We conducted laboratory experiments with environmental salinity being decreased either gradually or rapidly in either warm or cold water to examine how hyposaline water in these condition affects the survival time of juvenile A. pectinata with no sediments. In addition, the present study examined a new statistical model that assumes a stepwise sharp increase of hazard (i.e., instantaneous mortality rate), not a classical exponential increase of hazard (Kleinbaum and Klein 2012), according to the decrease of salinity. This is because the survival time of some bivalves sharply changes according to a small change of salinity (Leyva-Valencia el al. 2001; Yamamoto and Handa 2011) and thus the stepwise increase of hazard appears to better fit such data.

Materials

Experimental specimens were artificially hatched in July 2014 at the Seikai National Fisheries Research Institute from the eggs of adult pen shells collected in the Ariake Sea, Japan. The orthodox species name at present for these pen shells is unclear owing to the taxonomic confusion of Atrina (Lemer et al. 2014). Yet, these pen shells all have been confirmed to be identical to “Atrina pectinata Lineage 2” (sensu Liu et al. 2011) by the analyses of the mtDNA COI region (Hashimoto, personal data). Therefore, we provisionally call our material “Atrina pectinata Lineage 2” or “Atrina pectinata”.

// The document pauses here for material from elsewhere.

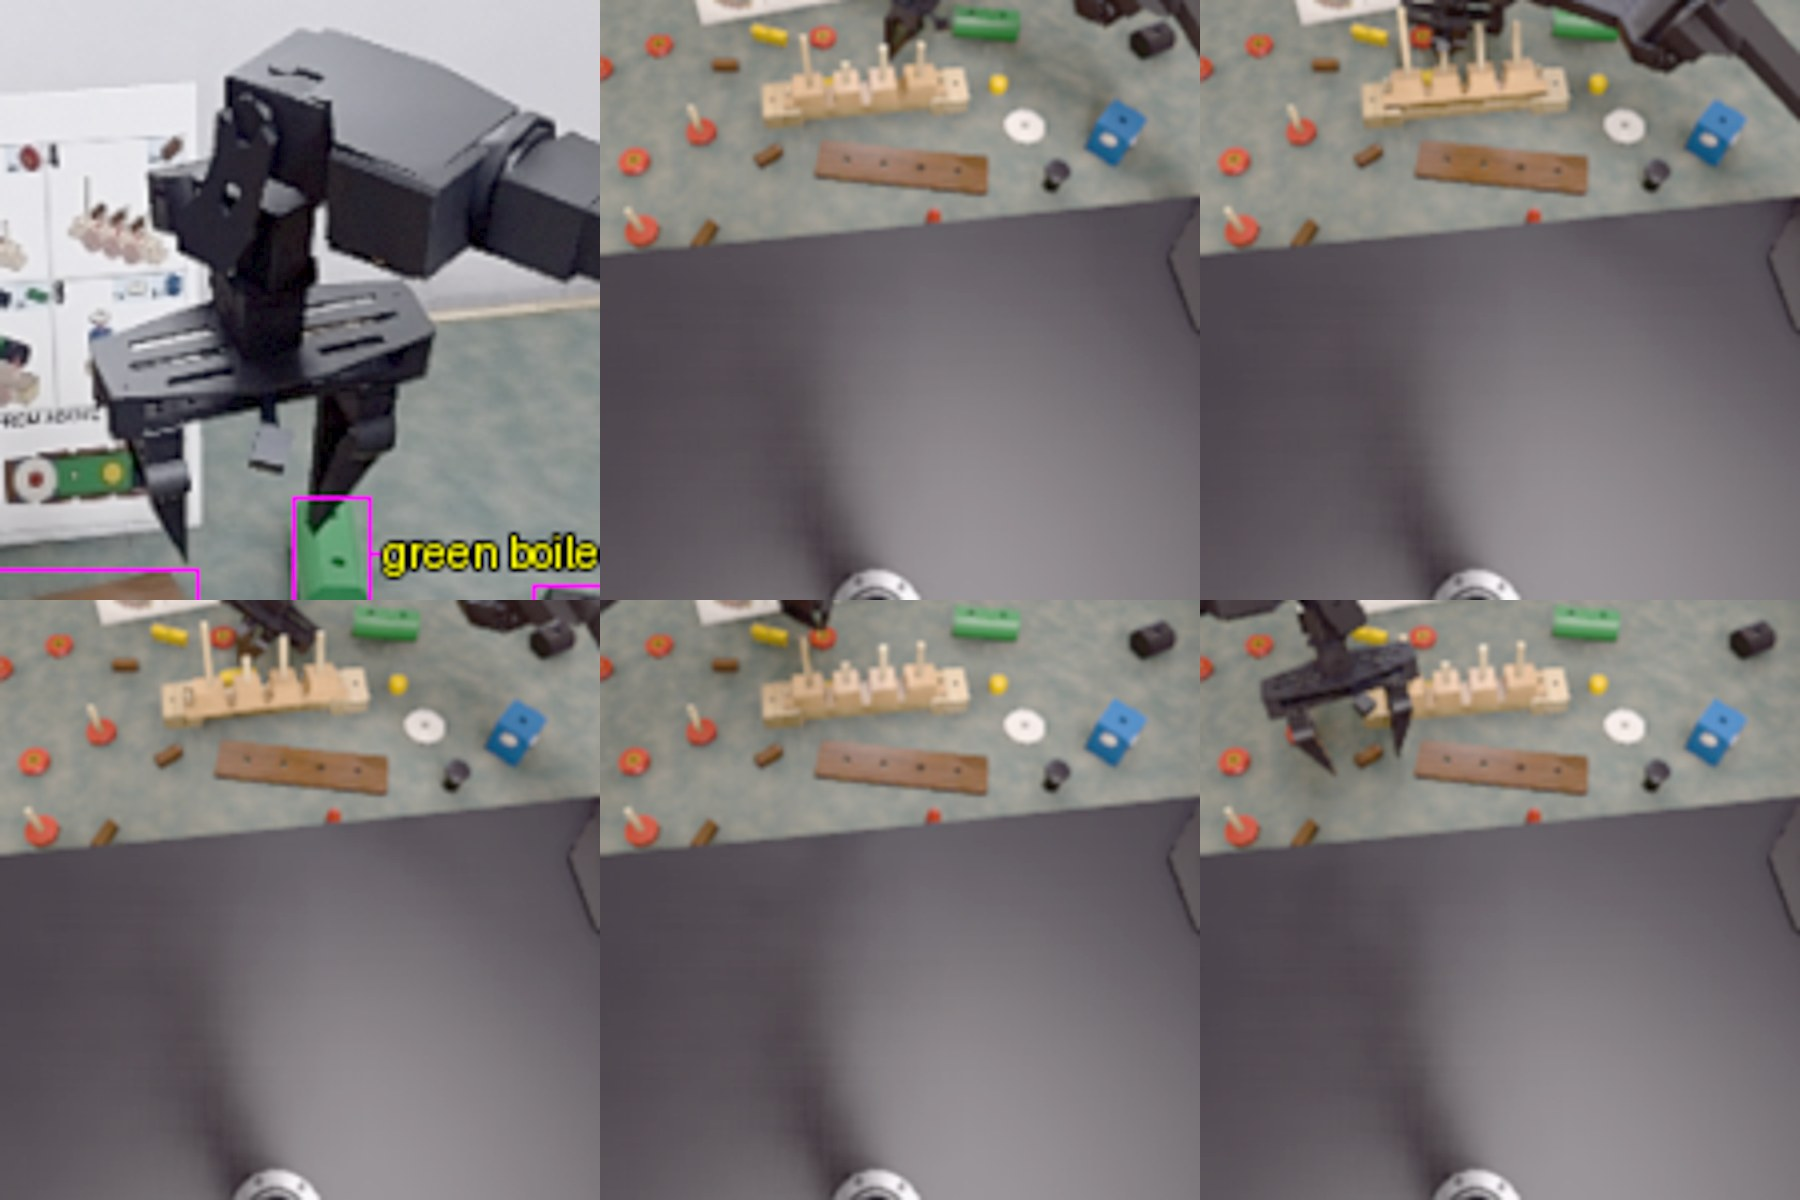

In recent years pen shells in the Ariake Sea mainly consist of A. pectinata Lineage 2 (> 90% of specimens; Aramaki 2013; Hashimoto, personal data). Considering this, we judge that most pen shells collected from the Ariake Sea in recent studies (e.g., Yamamoto and Handa 2011; Koga and Aramaki 2013) consist of A. pectinata Lineage 2. Note that these pen shells were called “Atrina lischkeana” in some of recent studies (e.g., Yamamoto and Handa 2011).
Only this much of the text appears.